Ascensione del Chimborazo atto II, 17-22 ottobre 2006 - ITALIANO

Rifugio Whymper, 18 ottobre 2006
Sono le otto di sera, sono arrivato da qualche ora al rifugio Whymper. Fra qualche ora sarebbe dovuto cominciare il mio secondo tentativo di scalata del Chimborazo. Utilizzo il condizionale passato perche' domani credo che l'unica cosa che potro' fare sara' andare via da qui. Sono terribilmente malato. Gia' stamattina a Riobamba non mi sentivo bene ma adesso la cosa ha preso tutt'altra ampiezza. Ho una febbre fortissima (non ho il termomentro, ma credo debba essere intorno ai 39 gradi) e lo stomaco pieno d'aria. Con ogni probabilita' devo aver mangiato del cibo cattivo o dei liquidi contaminati. Non mi sembrano dei sintomi da mal di montagna ma vedremo domani quando partiro' da qui se le cose si metteranno meglio.
Per calmare la febbre ho prenso qualche ora fa 1 grammo di paracetamolo ma non posso aspettarmi alcuna guarigione miracolosa.
Sono triste ed arrabiato, le condizioni della montagna - nonostante quelle che credessi - sono migliori della ultima volta e domani c'e' un gruppo che parte per la cima. Anche senza aggiungermi a loro sarebbe stato comunque meglio che essere da solo.

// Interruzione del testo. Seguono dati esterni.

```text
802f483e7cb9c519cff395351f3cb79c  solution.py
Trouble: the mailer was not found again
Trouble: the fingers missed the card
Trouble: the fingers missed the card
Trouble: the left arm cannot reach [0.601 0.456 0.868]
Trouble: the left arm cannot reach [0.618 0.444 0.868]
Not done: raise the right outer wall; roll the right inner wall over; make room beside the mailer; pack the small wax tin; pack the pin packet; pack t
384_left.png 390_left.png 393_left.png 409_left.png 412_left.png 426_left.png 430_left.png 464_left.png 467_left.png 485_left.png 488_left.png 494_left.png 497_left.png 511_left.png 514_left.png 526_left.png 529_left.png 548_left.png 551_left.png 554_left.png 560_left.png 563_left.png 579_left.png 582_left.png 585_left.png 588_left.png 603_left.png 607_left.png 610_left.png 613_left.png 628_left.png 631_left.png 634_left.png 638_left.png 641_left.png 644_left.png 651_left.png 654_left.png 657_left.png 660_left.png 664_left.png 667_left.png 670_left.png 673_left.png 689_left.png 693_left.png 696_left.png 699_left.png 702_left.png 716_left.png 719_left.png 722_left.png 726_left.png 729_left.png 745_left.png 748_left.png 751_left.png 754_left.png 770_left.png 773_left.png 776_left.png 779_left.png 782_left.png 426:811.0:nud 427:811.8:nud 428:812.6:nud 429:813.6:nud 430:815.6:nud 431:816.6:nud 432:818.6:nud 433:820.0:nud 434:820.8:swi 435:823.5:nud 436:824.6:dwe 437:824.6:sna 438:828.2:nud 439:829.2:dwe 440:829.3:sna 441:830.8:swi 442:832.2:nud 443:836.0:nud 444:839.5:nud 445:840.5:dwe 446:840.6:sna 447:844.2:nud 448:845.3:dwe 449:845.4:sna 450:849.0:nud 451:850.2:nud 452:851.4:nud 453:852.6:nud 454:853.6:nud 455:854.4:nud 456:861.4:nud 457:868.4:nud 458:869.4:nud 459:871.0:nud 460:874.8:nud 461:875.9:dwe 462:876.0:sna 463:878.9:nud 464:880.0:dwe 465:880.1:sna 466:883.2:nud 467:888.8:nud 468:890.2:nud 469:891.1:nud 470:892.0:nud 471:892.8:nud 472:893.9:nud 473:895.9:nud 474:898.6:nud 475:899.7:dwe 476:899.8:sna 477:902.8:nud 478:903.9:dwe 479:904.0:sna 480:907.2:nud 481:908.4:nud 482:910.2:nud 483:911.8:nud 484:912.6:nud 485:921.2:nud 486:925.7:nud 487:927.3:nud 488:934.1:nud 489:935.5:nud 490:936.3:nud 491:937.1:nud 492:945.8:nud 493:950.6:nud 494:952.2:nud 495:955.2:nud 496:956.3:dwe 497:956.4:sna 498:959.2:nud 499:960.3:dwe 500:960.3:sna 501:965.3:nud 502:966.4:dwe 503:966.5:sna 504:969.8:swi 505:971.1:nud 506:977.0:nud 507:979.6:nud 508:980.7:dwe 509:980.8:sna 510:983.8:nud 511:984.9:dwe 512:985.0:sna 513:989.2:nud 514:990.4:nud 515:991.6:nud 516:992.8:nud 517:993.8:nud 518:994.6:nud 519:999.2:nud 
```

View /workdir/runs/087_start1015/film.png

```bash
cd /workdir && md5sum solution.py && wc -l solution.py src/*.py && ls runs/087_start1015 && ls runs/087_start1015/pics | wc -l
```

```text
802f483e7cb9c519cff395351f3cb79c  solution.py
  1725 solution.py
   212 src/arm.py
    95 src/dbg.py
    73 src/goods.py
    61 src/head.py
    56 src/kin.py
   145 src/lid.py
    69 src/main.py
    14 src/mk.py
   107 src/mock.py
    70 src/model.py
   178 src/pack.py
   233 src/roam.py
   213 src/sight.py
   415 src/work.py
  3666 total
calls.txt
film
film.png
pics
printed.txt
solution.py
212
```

Questa montagna sembra davvero maledetta per me, ma non voglio darmi per vinto. Domani vedremo come sto e decidero di conseguenza il da farsi.
Casa Condor, 19 ottobre 2006
Questi sono i momenti difficili. Sono ammalato e solo nella fredda stanza di una locanda deserta di nome "Casa Condor" che si trova a qualche chilometri di distanza dalla strada che conduce al rifugio Whymper. Questa mattina sono sceso dal rifugio a questo luogo che eĀ“situato a 3900 metri. Qui spero di recuperare dal malore che ieri notte non mi ha fatto chiudere occhio e che mi sta tenendo inchiodato ad una febbre di 39 gradi nonostante le massiccie quantita' di paracetamolo che sto prendendo. Non ho molto cibo e nonostante non stia bene ho cominciato a razionarlo visto che non ho idea quando durera' questa situazione. Essendo il solo turista il proprietaria mi ha lasciato le chiavi e mi ha detto che passera' domani; se possibile mi portare del pane e delle uova.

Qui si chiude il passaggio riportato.